Giuliani insisted that his recent support for the partial-birth abortion ban and the high court’s ruling upholding it was consistent with his past opposition to the ban.

"I think you can be personally opposed to it, hate abortion, respect somebody else’s conscience who might make a different decision, and also believe that particular form of abortion is wrong," he said.

He said he shifted his position on the ban when lawmakers adopted "more scientific language" in the life of the mother provision in the bill in 2003.

Giuliani explained that he opposed the partial-birth abortion ban in the 1990s and supported President Clinton’s two vetoes of it because he didn’t think the life of the mother exception was strong enough.

However, the premise behind Clinton’s vetoes was his contention that the ban needed a health exception despite medical groups saying that the three-day-long abortion procedure is never medically necessary.

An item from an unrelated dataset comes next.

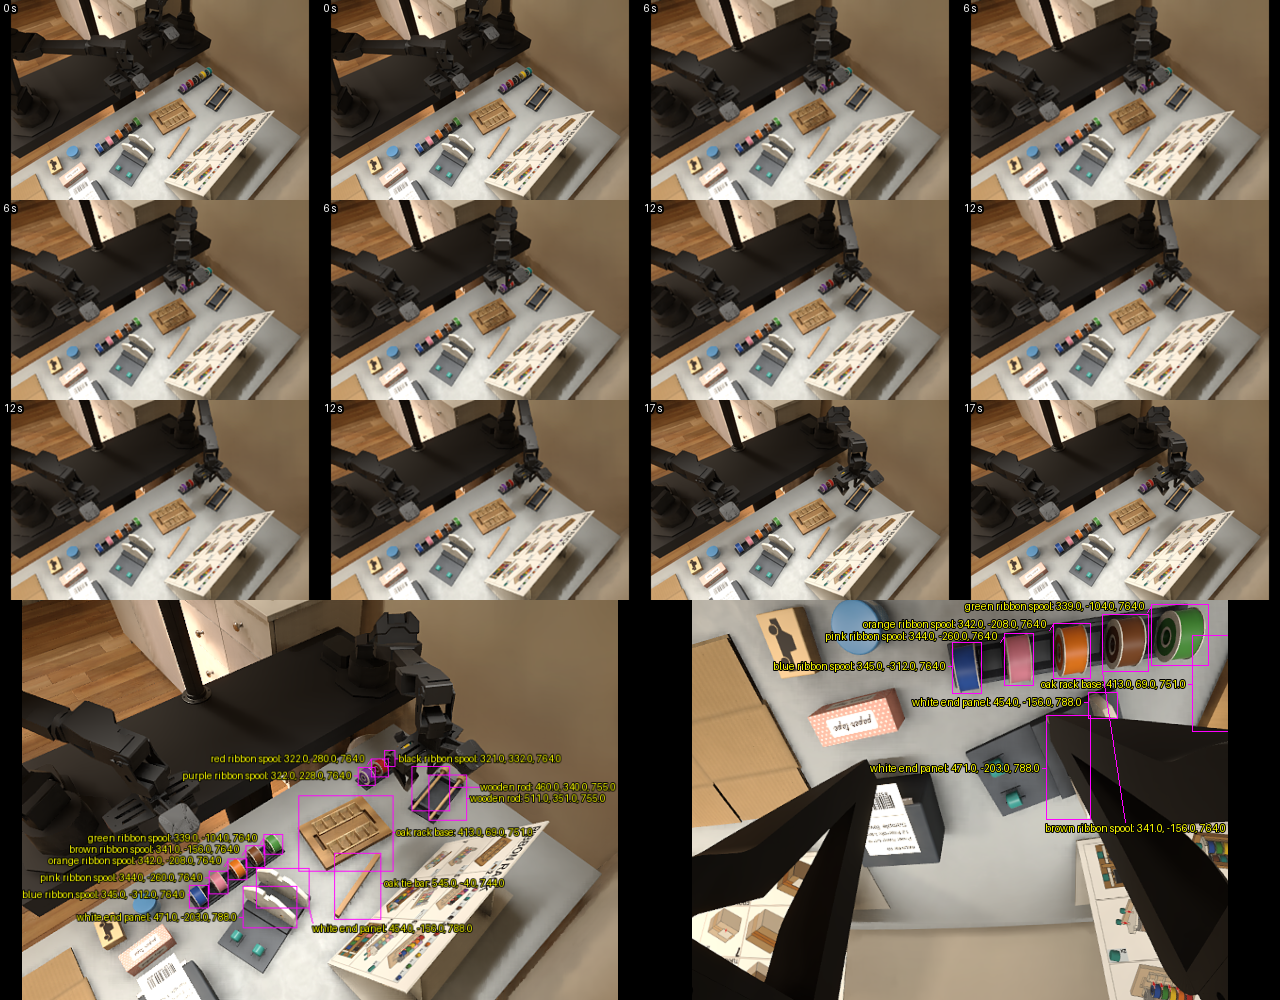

Giuliani previously told CNN’s Inside Politics in a 1999 interview, that he does not support even a modest ban on the gruesome partial-birth abortion procedure saying, "No, I have not supported that, and I don’t see my position on that changing."

Yet, in a Fox News interview in February, Giuliani said that he supports a ban on partial-birth abortion as long as there is a provision to protect the life of the mother.

"If it has provision for the life of the mother, then I would support it," he told the Fox News program.

But his pro-abortion views overall are turning him off with GOP voters and the more the abortion issue comes up the more his poll numbers are beginning to fall.

Republican voters have previously turned away pro-abortion candidates from capturing the primary nod, including former California Gov. Pete Wilson and Pennsylvania Sen. Arlen Specter. Republicans haven’t had a pro-abortion nominee since Gerald Ford in 1976.

Arizona Sen. John McCain and former Massachusetts Gov. Mitt Romney are the top two candidates in the polls apart from Giuliani.

Kansas Sen. Sam Brownback and former Arkansas Gov. Mike Huckabee are also running and drawing significant support from the pro-life community.

Other potential Republican candidates include pro-life former House Speaker Newt Gingrich, pro-life Reps. Duncan Hunter of California and Tom Tancredo of Colorado, Rep. Ron Paul of Texas, and former Wisconsin Gov. Tommy Thompson. Former Virginia Gov. Jim Gilmore and former Tennessee Sen. Fred Thompson are also in the mix.